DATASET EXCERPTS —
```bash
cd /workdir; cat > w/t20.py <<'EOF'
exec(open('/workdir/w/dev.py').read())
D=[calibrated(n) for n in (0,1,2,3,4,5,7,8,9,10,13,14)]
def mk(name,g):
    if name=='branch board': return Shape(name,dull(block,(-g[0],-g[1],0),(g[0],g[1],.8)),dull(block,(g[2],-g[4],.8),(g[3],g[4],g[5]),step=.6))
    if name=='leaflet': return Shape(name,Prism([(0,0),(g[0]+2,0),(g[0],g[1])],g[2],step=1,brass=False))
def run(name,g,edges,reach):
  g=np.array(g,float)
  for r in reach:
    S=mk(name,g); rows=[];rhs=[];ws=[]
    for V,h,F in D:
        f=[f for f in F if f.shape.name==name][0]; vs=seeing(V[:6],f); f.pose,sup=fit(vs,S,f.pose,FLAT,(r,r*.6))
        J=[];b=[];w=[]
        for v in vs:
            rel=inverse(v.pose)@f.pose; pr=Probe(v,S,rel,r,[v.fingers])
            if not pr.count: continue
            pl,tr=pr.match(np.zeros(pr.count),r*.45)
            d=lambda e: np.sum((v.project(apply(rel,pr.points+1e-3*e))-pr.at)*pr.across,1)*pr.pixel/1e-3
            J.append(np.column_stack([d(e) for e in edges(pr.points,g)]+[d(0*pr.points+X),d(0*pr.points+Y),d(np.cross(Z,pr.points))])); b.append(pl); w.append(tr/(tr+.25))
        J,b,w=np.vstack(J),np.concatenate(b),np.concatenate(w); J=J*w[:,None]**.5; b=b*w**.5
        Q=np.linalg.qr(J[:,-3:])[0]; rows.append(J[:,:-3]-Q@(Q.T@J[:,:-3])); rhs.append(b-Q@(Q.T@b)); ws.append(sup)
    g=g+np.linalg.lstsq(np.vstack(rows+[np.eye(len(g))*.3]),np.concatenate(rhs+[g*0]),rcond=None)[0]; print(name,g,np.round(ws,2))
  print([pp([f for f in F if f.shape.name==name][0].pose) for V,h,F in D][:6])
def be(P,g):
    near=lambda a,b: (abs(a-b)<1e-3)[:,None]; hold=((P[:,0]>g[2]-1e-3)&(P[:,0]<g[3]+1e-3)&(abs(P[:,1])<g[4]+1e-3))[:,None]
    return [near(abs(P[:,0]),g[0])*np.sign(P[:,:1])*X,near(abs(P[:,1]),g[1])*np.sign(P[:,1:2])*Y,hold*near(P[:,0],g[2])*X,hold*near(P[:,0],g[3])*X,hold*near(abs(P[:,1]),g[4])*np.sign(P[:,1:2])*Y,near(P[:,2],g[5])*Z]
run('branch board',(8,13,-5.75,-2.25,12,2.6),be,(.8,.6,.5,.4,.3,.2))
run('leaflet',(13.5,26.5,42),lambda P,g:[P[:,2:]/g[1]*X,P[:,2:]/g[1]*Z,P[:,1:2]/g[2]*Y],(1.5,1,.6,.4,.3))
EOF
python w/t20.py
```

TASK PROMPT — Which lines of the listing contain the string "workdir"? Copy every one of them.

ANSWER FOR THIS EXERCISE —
cd /workdir; cat > w/t20.py <<'EOF'
exec(open('/workdir/w/dev.py').read())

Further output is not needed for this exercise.